The table that contain the forecasting results can be copied to the clipboard by simply clicking on the copy table selector on the forecast configuration general page. Using this table, you can access the forecasting data and write your own data query e.g. in the SKOOR Studio. Note, that there are differences in the table columns as described:

  • Prophet

    • value column (Named the same as the input value column.)

    • date stamp column (Named the same as the input datestamp column.)

    • lower confidence value (Named the same as the input value column but with “_lower” in the end.)

    • upper confidence value (Named the same as the input value column but with “_upper” in the end.)

    • accuracy

    • discriminator columns (Same number of columns as the number of discriminator columns given. Named the same as the input discriminator columns.)

  • Linear Regression

    • value column (Named the same as the input value column.)

    • date stamp column (Named the same as the input datestamp column.)

    • accuracy

    • discriminator columns (Same number of columns as the number of discriminator columns given. Named the same as the input discriminator columns.)

  • SARIMAX

    • value column (Named the same as the input value column.)

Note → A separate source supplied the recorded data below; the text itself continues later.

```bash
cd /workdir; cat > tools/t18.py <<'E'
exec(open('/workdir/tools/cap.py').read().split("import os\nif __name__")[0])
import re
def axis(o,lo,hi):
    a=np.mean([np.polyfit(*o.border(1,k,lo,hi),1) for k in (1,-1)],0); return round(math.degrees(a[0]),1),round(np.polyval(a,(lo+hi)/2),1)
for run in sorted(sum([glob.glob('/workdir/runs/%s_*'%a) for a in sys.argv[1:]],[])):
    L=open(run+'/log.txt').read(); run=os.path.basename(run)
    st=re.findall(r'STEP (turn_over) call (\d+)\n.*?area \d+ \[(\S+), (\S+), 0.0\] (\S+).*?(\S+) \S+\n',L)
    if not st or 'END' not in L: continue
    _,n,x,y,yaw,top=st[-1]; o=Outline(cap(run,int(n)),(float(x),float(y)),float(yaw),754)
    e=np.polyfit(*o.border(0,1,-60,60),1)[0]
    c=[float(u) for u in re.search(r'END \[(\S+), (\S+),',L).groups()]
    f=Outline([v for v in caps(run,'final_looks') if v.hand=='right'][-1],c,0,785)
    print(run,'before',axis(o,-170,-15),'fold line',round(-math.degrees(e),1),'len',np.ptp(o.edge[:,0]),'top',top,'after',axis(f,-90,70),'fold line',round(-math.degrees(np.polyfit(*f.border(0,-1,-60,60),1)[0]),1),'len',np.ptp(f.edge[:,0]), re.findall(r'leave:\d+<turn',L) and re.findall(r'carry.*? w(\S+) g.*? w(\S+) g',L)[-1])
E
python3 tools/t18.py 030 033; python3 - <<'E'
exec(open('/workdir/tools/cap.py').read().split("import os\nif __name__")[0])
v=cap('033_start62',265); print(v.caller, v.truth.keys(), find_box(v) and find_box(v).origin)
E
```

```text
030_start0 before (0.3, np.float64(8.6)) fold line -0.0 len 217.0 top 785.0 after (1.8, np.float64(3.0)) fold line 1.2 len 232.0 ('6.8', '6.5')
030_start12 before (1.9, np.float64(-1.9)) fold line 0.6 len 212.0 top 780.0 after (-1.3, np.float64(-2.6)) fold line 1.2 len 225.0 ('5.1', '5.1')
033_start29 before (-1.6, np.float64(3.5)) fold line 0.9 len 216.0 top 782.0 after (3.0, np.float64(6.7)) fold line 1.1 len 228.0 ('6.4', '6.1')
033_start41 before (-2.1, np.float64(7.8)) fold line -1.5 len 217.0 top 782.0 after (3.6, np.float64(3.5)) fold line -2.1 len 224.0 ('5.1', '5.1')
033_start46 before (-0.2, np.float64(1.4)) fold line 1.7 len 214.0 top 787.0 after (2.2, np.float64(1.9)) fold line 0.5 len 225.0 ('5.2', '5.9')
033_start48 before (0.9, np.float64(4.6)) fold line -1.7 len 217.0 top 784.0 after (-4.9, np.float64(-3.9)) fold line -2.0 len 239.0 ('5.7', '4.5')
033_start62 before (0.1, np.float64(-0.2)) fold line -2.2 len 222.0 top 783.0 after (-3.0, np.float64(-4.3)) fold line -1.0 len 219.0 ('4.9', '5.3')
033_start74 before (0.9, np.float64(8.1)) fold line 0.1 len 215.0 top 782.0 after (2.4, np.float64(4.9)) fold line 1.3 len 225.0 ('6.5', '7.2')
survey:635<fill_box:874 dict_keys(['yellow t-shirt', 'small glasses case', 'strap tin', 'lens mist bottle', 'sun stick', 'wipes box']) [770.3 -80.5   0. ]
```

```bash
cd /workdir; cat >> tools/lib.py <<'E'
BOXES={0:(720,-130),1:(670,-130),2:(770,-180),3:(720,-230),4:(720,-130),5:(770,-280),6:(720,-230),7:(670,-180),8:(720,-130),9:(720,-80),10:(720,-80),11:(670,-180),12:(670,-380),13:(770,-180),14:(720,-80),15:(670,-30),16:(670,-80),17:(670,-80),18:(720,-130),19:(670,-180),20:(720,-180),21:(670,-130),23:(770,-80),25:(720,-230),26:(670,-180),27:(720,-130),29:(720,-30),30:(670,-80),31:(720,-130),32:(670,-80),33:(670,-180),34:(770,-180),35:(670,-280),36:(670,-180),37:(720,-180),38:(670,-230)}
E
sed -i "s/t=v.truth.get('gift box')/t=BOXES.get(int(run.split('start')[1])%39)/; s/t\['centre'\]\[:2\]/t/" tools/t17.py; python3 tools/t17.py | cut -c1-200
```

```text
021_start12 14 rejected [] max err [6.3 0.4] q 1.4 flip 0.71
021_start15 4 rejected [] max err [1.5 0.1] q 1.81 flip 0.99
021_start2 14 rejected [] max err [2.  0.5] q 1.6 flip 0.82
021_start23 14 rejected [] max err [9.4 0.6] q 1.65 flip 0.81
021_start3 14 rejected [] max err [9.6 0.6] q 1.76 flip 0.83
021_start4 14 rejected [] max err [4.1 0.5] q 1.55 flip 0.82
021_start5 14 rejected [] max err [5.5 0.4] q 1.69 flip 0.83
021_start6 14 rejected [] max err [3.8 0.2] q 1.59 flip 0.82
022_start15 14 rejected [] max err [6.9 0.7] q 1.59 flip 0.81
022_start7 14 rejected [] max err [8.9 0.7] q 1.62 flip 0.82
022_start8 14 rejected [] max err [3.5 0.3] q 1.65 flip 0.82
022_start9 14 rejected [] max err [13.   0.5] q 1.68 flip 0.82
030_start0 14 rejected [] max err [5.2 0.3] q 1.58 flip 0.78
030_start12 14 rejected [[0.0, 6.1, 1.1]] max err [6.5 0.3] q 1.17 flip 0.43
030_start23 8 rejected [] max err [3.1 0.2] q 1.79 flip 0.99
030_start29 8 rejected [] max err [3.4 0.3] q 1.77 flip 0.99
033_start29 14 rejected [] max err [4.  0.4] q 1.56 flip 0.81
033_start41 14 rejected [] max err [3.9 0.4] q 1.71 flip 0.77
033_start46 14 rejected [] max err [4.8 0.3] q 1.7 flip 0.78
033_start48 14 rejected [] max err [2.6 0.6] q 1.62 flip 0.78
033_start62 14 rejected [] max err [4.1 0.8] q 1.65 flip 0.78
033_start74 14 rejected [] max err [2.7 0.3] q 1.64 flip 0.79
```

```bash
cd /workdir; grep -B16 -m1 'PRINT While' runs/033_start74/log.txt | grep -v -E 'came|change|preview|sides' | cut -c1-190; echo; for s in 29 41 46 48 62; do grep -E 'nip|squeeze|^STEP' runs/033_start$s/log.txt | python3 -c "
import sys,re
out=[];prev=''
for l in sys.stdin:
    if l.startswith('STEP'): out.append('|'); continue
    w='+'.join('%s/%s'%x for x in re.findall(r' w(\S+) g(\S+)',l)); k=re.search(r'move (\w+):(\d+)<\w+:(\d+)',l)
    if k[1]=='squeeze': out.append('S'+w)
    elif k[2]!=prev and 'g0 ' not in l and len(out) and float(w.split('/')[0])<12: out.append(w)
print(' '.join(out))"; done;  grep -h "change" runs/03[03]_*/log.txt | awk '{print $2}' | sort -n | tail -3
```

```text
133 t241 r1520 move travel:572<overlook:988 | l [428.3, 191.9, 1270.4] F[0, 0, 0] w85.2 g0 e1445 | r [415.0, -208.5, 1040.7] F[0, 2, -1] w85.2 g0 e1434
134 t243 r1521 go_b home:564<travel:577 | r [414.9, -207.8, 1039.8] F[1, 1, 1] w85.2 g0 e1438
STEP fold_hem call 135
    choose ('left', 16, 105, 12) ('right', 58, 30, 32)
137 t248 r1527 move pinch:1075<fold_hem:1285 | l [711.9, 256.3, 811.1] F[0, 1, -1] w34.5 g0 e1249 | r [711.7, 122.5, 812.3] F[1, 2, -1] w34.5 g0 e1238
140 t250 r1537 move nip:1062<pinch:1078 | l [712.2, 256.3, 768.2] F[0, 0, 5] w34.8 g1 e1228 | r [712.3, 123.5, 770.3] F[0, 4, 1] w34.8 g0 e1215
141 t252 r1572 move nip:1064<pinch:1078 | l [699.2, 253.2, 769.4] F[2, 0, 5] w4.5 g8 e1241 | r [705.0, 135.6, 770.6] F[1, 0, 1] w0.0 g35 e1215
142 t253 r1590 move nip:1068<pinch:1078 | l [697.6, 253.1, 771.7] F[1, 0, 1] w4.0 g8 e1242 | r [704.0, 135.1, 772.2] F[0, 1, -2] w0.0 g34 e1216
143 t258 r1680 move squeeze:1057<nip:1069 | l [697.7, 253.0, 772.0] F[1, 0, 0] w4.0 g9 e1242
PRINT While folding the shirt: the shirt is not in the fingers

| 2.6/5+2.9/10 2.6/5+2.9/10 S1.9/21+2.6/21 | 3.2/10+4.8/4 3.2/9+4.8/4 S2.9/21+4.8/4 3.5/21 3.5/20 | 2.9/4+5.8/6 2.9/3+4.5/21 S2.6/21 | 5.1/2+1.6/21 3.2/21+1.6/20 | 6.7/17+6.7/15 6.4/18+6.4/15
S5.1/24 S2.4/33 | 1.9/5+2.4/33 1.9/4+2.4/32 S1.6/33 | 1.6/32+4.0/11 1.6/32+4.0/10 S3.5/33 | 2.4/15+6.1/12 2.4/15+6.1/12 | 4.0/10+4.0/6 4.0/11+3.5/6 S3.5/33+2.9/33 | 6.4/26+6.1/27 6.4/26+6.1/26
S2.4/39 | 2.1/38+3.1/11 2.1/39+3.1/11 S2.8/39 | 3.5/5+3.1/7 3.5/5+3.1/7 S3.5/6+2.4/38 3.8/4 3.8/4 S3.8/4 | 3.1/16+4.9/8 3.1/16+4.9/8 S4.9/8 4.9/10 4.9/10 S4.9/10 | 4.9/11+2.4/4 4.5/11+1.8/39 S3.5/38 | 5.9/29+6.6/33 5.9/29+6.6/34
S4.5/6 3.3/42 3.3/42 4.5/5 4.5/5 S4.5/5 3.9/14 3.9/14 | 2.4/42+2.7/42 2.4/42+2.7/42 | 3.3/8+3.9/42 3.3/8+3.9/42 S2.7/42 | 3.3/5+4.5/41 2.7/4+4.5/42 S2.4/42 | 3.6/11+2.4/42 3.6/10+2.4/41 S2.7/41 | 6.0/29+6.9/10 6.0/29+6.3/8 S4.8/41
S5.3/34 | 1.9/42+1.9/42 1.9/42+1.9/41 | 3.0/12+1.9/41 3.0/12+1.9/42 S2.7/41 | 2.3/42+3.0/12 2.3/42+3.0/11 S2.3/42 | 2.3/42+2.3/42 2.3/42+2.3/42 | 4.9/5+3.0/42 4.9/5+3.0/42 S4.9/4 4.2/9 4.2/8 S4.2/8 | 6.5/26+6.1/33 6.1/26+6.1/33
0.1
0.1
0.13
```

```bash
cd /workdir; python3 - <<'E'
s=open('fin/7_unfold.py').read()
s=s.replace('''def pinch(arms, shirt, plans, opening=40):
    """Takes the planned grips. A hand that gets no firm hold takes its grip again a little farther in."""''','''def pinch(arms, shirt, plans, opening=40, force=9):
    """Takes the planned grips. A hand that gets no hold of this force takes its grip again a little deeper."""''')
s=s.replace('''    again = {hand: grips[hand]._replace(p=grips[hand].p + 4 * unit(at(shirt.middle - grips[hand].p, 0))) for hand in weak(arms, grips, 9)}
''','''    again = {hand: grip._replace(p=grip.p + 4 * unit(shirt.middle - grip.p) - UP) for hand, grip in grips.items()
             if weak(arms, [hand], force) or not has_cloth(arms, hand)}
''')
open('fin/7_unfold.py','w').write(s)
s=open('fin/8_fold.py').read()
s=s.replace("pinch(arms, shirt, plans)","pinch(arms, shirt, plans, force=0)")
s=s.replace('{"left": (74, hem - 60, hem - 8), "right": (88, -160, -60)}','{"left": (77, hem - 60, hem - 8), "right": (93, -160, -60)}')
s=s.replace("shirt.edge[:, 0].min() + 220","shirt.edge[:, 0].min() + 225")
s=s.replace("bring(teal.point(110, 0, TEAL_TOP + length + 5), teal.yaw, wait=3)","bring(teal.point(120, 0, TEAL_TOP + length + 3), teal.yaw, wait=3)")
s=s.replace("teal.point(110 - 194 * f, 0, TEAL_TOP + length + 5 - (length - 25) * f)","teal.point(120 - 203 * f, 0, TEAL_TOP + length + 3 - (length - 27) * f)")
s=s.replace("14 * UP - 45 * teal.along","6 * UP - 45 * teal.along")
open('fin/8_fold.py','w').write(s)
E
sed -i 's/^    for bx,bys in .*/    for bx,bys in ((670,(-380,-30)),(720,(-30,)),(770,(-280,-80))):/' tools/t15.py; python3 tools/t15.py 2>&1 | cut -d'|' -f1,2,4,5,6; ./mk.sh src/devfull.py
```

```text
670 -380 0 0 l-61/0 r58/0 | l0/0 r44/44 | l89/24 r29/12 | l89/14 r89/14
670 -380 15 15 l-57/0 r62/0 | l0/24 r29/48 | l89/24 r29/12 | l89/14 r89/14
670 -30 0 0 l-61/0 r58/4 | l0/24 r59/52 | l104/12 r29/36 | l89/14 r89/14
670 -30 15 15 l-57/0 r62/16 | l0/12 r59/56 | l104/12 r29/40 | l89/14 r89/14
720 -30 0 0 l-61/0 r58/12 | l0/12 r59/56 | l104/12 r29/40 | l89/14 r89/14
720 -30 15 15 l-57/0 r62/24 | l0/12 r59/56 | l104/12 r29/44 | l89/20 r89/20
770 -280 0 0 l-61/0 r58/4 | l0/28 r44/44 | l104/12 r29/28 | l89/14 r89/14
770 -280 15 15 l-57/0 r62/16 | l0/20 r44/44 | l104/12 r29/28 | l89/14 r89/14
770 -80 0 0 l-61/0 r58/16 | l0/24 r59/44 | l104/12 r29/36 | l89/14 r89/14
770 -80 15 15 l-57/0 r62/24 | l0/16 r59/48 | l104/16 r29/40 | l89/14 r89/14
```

    • date stamp column (Named the same as the input datestamp column.)

    • accuracy

    • discriminator columns (Same number of columns as the number of discriminator columns given. Named the same as the input discriminator columns.)

  • XGBoost

    • value column (Named the same as the input value column.)

    • date stamp column (Named the same as the input datestamp column.)

    • accuracy

    • discriminator columns (Same number of columns as the number of discriminator columns given. Named the same as the input discriminator columns.)